I am still working on finding my happy place, and getting out of the emotional slump that only family can provide. This is an imaginary place, from a memory of one of my women's retreats to Land Between the Lakes. I found the horizon line to look a bit crooked, even though I measured it, and I think it is a visual problem with the slope of the hills and trees. Nevertheless, I am quite pleased with the effect, and I worked diligently on representing both cirrus and stratus clouds in a believable manner. When I was much younger, I did some flight schools, and my favorite thing about them was to fly through and above the clouds. While I would have liked to go on to be a pilot, the fuel became too expensive to log enough hours, so I continued with my pursuit to become an artist.
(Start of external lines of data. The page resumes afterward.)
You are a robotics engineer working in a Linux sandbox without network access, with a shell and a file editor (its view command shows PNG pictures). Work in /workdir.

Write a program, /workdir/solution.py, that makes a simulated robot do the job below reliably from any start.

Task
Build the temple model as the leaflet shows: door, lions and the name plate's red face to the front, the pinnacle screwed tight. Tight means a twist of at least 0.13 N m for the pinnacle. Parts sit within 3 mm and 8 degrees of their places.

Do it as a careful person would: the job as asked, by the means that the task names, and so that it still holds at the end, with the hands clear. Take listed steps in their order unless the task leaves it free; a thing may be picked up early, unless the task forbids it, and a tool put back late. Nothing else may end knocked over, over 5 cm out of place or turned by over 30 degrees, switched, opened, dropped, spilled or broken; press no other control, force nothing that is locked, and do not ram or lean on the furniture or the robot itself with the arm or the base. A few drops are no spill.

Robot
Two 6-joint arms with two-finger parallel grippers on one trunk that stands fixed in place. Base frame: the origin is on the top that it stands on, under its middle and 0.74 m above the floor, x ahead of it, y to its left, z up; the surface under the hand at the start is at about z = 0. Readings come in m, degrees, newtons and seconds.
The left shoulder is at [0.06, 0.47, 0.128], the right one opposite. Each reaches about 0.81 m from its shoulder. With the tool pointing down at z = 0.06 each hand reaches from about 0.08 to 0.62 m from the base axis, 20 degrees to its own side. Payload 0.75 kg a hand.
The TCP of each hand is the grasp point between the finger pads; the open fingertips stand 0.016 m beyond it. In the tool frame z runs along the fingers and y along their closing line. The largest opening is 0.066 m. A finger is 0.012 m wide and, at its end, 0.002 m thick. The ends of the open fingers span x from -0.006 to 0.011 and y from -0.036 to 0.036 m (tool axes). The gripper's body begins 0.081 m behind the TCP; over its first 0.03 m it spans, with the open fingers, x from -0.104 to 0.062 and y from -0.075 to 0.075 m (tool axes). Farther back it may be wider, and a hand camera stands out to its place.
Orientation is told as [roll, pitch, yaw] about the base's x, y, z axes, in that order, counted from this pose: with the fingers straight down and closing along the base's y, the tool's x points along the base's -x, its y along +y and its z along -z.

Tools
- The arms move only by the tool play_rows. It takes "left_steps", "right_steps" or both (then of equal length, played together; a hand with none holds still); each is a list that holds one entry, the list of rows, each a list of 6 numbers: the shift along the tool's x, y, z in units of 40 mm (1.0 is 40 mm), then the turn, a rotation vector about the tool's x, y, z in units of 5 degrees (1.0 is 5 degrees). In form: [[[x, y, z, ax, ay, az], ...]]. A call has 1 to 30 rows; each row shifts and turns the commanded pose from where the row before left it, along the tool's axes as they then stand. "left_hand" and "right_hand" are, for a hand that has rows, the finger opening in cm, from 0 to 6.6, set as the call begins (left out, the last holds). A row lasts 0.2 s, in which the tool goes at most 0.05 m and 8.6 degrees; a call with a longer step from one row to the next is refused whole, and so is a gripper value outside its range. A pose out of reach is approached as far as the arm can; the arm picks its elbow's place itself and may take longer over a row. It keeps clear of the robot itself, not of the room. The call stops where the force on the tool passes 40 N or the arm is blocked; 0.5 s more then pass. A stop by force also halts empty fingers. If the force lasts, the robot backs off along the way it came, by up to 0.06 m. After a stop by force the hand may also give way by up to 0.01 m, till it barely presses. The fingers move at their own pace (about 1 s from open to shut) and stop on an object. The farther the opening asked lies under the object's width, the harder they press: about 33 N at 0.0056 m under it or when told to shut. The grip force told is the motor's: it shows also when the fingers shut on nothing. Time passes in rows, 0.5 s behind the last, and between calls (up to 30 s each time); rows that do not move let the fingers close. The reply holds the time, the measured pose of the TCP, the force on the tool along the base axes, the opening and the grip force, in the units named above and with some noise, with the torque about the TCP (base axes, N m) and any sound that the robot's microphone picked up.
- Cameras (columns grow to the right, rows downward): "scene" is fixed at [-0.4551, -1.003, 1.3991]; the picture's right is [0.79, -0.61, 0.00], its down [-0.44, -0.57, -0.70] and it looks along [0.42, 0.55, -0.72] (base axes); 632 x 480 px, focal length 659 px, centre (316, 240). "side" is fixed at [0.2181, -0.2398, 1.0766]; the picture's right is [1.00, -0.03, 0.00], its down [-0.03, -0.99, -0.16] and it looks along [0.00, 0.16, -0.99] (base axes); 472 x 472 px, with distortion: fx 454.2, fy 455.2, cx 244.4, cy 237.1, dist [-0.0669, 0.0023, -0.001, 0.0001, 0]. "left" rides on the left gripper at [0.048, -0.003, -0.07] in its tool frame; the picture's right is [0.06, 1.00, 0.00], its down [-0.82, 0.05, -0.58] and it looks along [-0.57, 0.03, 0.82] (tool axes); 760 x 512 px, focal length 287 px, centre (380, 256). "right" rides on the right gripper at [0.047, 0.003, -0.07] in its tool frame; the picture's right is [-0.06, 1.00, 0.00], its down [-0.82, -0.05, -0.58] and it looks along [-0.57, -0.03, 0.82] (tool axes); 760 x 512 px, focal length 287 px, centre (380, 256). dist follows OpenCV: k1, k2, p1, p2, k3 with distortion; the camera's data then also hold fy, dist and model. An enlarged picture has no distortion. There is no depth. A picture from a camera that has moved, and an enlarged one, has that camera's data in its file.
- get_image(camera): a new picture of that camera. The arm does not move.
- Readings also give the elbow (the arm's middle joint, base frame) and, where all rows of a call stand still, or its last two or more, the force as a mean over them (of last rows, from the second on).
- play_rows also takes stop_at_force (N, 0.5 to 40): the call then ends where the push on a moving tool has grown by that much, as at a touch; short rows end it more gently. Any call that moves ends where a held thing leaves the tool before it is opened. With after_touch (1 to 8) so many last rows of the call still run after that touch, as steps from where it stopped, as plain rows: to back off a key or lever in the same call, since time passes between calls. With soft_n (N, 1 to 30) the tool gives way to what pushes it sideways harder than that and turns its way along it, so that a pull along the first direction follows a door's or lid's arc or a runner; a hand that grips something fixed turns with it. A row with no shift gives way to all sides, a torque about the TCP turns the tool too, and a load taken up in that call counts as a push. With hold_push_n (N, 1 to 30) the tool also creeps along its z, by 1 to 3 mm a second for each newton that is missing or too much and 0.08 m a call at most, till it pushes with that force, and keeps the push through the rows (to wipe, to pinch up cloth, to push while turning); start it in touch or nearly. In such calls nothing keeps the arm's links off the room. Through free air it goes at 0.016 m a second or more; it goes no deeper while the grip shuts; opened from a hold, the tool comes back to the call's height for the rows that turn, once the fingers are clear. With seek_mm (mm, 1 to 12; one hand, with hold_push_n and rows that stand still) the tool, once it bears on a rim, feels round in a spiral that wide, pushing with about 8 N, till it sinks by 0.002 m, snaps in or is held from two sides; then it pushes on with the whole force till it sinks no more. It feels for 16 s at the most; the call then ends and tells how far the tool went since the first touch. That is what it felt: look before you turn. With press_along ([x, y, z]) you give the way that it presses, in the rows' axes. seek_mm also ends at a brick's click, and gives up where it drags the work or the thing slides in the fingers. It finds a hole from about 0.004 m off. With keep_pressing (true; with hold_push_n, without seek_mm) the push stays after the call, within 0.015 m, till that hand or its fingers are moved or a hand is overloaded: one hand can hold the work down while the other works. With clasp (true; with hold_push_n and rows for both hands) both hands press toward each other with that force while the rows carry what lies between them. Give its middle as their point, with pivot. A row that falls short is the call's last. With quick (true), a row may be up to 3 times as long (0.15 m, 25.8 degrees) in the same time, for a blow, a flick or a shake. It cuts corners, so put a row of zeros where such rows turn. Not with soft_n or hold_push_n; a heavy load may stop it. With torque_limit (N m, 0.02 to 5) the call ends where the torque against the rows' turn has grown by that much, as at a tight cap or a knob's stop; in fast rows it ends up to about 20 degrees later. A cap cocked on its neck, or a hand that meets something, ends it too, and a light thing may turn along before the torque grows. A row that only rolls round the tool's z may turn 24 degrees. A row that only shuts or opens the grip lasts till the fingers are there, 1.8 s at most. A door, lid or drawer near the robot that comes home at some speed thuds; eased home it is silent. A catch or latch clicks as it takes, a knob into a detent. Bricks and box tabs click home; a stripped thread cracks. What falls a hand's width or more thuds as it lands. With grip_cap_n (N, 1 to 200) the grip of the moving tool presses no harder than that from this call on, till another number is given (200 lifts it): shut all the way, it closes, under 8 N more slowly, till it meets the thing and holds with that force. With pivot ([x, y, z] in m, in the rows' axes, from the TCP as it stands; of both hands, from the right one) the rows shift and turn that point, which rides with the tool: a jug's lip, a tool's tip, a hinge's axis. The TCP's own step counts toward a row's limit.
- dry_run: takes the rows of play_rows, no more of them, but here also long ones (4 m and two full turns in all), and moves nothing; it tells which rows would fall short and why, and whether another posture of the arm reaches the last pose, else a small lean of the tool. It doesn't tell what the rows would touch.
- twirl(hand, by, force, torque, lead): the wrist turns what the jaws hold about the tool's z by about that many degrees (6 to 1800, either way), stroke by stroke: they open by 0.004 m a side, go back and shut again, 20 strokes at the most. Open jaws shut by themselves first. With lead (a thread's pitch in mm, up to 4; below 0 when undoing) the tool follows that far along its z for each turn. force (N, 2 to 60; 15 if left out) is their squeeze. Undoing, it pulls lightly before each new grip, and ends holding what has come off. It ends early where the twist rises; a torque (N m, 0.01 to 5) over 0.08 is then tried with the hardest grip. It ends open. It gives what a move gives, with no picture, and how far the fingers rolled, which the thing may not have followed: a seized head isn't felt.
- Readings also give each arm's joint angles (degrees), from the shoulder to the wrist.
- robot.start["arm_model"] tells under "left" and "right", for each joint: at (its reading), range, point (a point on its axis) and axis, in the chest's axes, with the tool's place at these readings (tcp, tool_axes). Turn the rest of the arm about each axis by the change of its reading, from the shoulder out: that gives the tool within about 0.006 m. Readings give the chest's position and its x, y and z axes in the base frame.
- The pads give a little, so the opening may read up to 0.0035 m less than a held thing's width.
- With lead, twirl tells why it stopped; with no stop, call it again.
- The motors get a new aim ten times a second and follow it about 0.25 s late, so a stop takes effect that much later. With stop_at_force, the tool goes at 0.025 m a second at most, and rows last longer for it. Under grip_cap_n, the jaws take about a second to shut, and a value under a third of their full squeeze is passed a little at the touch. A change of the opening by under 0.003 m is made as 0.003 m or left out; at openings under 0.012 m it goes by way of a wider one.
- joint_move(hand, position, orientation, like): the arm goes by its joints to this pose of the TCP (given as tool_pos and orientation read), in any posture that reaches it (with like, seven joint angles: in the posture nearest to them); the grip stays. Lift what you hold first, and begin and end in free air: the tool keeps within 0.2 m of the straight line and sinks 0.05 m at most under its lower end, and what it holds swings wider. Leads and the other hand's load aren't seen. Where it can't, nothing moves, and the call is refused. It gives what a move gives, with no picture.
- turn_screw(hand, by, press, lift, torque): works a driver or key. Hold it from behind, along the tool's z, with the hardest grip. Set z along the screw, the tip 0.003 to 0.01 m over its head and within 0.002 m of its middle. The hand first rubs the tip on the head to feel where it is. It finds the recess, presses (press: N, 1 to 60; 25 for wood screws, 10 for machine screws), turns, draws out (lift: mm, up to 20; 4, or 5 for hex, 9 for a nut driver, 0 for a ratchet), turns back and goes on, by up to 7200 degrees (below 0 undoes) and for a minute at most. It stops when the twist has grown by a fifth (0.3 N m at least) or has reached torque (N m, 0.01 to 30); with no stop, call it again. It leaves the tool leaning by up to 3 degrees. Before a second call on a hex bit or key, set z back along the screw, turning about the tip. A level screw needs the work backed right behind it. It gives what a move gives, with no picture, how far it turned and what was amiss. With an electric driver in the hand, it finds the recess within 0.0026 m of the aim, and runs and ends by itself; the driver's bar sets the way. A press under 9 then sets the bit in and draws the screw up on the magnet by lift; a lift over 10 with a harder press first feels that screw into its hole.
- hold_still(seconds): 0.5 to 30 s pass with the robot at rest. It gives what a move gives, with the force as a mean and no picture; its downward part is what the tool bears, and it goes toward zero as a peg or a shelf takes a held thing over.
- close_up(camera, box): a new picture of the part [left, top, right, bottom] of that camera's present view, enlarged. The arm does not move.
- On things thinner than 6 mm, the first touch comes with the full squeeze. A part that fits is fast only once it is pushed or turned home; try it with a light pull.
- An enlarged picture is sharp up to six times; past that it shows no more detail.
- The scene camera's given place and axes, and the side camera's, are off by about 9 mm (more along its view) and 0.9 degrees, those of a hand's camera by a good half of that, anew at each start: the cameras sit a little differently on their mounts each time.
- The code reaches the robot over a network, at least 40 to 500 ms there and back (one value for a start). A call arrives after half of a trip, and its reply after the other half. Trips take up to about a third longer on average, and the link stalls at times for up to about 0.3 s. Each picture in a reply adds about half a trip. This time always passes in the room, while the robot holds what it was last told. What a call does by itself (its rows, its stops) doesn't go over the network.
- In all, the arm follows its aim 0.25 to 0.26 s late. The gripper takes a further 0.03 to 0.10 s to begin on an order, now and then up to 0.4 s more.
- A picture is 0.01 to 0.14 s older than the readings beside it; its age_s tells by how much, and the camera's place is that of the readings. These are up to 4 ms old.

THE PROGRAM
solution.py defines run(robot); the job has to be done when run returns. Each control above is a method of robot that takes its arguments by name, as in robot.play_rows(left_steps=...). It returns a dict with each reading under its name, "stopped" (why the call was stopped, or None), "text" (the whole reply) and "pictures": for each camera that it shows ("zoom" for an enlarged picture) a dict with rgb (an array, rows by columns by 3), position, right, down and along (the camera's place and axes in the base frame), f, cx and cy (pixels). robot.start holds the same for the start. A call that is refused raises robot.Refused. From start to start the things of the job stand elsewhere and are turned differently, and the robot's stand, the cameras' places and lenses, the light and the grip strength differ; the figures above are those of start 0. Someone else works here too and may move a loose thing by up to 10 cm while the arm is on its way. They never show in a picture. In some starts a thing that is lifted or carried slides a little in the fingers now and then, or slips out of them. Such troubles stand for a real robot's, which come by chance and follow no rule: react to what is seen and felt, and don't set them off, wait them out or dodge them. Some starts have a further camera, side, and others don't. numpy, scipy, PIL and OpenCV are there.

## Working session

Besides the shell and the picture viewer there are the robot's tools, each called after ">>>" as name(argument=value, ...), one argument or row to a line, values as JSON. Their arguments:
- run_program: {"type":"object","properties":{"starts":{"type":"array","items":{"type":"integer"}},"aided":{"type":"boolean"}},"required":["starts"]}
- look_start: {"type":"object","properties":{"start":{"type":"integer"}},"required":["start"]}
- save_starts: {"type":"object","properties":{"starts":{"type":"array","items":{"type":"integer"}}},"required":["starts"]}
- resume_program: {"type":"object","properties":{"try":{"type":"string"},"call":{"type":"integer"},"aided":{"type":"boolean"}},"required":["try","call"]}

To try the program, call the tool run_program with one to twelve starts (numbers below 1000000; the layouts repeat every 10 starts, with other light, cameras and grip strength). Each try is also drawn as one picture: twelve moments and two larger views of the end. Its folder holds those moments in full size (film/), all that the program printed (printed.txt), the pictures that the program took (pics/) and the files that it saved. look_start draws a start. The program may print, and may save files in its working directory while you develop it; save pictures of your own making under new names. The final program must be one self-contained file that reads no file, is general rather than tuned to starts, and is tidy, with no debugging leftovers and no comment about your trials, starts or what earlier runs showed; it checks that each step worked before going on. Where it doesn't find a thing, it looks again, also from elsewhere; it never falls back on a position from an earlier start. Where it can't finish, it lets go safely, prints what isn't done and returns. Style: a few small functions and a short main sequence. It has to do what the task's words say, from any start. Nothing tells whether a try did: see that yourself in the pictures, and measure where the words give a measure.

Still, clouds are close to my heart as a subject!
Monday, May 19, 2014
Thursday, May 8, 2014
It is amazing how emotional stress can really drop you into the abyss...it has taken me a few weeks to be able to paint again. When I did start painting, it was in my mind to go to my 'happy place'. So here is "My Happy Place #1". It is an image out of my imagination. A combination of golden fields from Wyoming, vineyards of California, and forests of the Midwest. I worked hard to make the cumulus clouds believable. This is a painting done in acrylic on a 5"x5" canvas. I have already begun "Happy Place #2", so stay tuned! Oh, and I am trying to listen to that inner voice that tells me when to STOP painting. Usually I want to add detail, make everything perfect, and smooth. This time I stopped in time to leave some really good shadows in the golden fields...Yeah!